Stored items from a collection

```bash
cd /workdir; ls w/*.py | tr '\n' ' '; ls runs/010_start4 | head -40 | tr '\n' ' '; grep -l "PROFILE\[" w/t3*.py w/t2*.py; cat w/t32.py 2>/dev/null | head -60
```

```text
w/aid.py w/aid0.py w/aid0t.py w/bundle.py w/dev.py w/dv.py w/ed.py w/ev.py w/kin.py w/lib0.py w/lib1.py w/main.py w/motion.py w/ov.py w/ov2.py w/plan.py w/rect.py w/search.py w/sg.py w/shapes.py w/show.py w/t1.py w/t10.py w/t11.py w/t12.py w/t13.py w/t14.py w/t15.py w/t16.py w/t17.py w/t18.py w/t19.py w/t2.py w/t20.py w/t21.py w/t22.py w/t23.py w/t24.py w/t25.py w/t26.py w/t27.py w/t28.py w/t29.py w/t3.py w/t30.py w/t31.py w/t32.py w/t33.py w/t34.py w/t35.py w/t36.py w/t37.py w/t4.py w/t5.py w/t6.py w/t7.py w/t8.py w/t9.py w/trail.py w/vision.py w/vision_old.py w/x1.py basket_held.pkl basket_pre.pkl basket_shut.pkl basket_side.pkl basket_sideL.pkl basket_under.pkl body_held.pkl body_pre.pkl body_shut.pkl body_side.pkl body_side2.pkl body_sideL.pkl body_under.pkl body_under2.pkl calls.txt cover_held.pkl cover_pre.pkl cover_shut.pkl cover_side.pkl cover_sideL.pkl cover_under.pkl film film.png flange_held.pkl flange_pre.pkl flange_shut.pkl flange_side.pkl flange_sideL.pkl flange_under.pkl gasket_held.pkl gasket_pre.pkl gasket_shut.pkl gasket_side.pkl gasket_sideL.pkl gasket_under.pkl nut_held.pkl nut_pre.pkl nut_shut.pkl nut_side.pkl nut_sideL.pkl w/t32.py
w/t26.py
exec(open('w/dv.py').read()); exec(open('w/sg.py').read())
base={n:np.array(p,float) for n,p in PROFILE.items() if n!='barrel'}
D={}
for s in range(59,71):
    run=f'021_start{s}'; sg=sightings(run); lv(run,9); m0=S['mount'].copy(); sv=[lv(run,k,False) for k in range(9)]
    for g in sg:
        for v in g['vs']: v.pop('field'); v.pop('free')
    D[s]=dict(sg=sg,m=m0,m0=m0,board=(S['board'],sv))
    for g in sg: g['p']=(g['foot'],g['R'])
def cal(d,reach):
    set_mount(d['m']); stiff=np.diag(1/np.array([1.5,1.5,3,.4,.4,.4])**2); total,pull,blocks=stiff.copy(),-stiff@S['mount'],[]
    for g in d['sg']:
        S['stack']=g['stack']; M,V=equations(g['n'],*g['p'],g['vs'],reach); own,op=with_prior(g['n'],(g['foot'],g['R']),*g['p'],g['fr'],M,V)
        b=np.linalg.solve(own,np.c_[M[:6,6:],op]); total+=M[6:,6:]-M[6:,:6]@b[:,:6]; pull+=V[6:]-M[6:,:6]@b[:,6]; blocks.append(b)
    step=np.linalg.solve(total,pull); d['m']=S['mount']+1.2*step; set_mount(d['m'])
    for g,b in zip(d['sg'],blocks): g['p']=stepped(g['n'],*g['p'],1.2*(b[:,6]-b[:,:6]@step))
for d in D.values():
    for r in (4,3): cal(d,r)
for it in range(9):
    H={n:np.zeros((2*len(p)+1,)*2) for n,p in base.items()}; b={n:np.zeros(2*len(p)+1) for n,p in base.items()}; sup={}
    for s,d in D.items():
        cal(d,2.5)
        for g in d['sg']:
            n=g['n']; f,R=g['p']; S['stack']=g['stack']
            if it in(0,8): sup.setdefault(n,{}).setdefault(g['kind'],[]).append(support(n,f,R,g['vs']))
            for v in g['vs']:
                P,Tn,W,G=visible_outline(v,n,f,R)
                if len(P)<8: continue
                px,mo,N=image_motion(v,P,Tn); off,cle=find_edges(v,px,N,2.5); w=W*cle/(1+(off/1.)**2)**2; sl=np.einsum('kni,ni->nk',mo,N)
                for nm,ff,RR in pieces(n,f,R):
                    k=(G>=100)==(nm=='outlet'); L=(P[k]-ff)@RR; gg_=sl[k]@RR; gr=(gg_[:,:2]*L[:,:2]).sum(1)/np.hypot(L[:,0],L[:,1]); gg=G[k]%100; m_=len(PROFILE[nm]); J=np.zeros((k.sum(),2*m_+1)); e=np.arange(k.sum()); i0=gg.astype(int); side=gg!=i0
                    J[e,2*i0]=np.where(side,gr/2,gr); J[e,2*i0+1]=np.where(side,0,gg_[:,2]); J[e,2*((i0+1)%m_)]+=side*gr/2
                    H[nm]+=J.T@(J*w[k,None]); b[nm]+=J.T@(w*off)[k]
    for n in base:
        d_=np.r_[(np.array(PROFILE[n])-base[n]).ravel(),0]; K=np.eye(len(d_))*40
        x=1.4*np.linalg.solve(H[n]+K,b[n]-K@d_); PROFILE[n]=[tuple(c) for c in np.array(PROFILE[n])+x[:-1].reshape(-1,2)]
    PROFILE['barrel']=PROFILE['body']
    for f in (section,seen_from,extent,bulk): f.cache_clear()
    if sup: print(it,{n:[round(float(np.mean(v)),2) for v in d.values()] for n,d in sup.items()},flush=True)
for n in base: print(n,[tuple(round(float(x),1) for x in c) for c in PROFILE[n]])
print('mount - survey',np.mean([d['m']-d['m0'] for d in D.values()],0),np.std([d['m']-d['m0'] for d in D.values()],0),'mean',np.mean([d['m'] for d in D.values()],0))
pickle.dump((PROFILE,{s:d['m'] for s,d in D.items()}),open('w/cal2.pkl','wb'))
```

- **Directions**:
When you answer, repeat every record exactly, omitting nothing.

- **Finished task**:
```bash
cd /workdir; ls w/*.py | tr '\n' ' '; ls runs/010_start4 | head -40 | tr '\n' ' '; grep -l "PROFILE\[" w/t3*.py w/t2*.py; cat w/t32.py 2>/dev/null | head -60
```

```text
w/aid.py w/aid0.py w/aid0t.py w/bundle.py w/dev.py w/dv.py w/ed.py w/ev.py w/kin.py w/lib0.py w/lib1.py w/main.py w/motion.py w/ov.py w/ov2.py w/plan.py w/rect.py w/search.py w/sg.py w/shapes.py w/show.py w/t1.py w/t10.py w/t11.py w/t12.py w/t13.py w/t14.py w/t15.py w/t16.py w/t17.py w/t18.py w/t19.py w/t2.py w/t20.py w/t21.py w/t22.py w/t23.py w/t24.py w/t25.py w/t26.py w/t27.py w/t28.py w/t29.py w/t3.py w/t30.py w/t31.py w/t32.py w/t33.py w/t34.py w/t35.py w/t36.py w/t37.py w/t4.py w/t5.py w/t6.py w/t7.py w/t8.py w/t9.py w/trail.py w/vision.py w/vision_old.py w/x1.py basket_held.pkl basket_pre.pkl basket_shut.pkl basket_side.pkl basket_sideL.pkl basket_under.pkl body_held.pkl body_pre.pkl body_shut.pkl body_side.pkl body_side2.pkl body_sideL.pkl body_under.pkl body_under2.pkl calls.txt cover_held.pkl cover_pre.pkl cover_shut.pkl cover_side.pkl cover_sideL.pkl cover_under.pkl film film.png flange_held.pkl flange_pre.pkl flange_shut.pkl flange_side.pkl flange_sideL.pkl flange_under.pkl gasket_held.pkl gasket_pre.pkl gasket_shut.pkl gasket_side.pkl gasket_sideL.pkl gasket_under.pkl nut_held.pkl nut_pre.pkl nut_shut.pkl nut_side.pkl nut_sideL.pkl w/t32.py
w/t26.py
exec(open('w/dv.py').read()); exec(open('w/sg.py').read())
base={n:np.array(p,float) for n,p in PROFILE.items() if n!='barrel'}
D={}
for s in range(59,71):
    run=f'021_start{s}'; sg=sightings(run); lv(run,9); m0=S['mount'].copy(); sv=[lv(run,k,False) for k in range(9)]
    for g in sg:
        for v in g['vs']: v.pop('field'); v.pop('free')
    D[s]=dict(sg=sg,m=m0,m0=m0,board=(S['board'],sv))
    for g in sg: g['p']=(g['foot'],g['R'])
def cal(d,reach):
    set_mount(d['m']); stiff=np.diag(1/np.array([1.5,1.5,3,.4,.4,.4])**2); total,pull,blocks=stiff.copy(),-stiff@S['mount'],[]
    for g in d['sg']:
        S['stack']=g['stack']; M,V=equations(g['n'],*g['p'],g['vs'],reach); own,op=with_prior(g['n'],(g['foot'],g['R']),*g['p'],g['fr'],M,V)
        b=np.linalg.solve(own,np.c_[M[:6,6:],op]); total+=M[6:,6:]-M[6:,:6]@b[:,:6]; pull+=V[6:]-M[6:,:6]@b[:,6]; blocks.append(b)
    step=np.linalg.solve(total,pull); d['m']=S['mount']+1.2*step; set_mount(d['m'])
    for g,b in zip(d['sg'],blocks): g['p']=stepped(g['n'],*g['p'],1.2*(b[:,6]-b[:,:6]@step))
for d in D.values():
    for r in (4,3): cal(d,r)
for it in range(9):
    H={n:np.zeros((2*len(p)+1,)*2) for n,p in base.items()}; b={n:np.zeros(2*len(p)+1) for n,p in base.items()}; sup={}
    for s,d in D.items():
        cal(d,2.5)
        for g in d['sg']:
            n=g['n']; f,R=g['p']; S['stack']=g['stack']
            if it in(0,8): sup.setdefault(n,{}).setdefault(g['kind'],[]).append(support(n,f,R,g['vs']))
            for v in g['vs']:
                P,Tn,W,G=visible_outline(v,n,f,R)
                if len(P)<8: continue
                px,mo,N=image_motion(v,P,Tn); off,cle=find_edges(v,px,N,2.5); w=W*cle/(1+(off/1.)**2)**2; sl=np.einsum('kni,ni->nk',mo,N)
                for nm,ff,RR in pieces(n,f,R):
                    k=(G>=100)==(nm=='outlet'); L=(P[k]-ff)@RR; gg_=sl[k]@RR; gr=(gg_[:,:2]*L[:,:2]).sum(1)/np.hypot(L[:,0],L[:,1]); gg=G[k]%100; m_=len(PROFILE[nm]); J=np.zeros((k.sum(),2*m_+1)); e=np.arange(k.sum()); i0=gg.astype(int); side=gg!=i0
                    J[e,2*i0]=np.where(side,gr/2,gr); J[e,2*i0+1]=np.where(side,0,gg_[:,2]); J[e,2*((i0+1)%m_)]+=side*gr/2
                    H[nm]+=J.T@(J*w[k,None]); b[nm]+=J.T@(w*off)[k]
    for n in base:
        d_=np.r_[(np.array(PROFILE[n])-base[n]).ravel(),0]; K=np.eye(len(d_))*40
        x=1.4*np.linalg.solve(H[n]+K,b[n]-K@d_); PROFILE[n]=[tuple(c) for c in np.array(PROFILE[n])+x[:-1].reshape(-1,2)]
    PROFILE['barrel']=PROFILE['body']
    for f in (section,seen_from,extent,bulk): f.cache_clear()
    if sup: print(it,{n:[round(float(np.mean(v)),2) for v in d.values()] for n,d in sup.items()},flush=True)
for n in base: print(n,[tuple(round(float(x),1) for x in c) for c in PROFILE[n]])
print('mount - survey',np.mean([d['m']-d['m0'] for d in D.values()],0),np.std([d['m']-d['m0'] for d in D.values()],0),'mean',np.mean([d['m'] for d in D.values()],0))
pickle.dump((PROFILE,{s:d['m'] for s,d in D.items()}),open('w/cal2.pkl','wb'))
```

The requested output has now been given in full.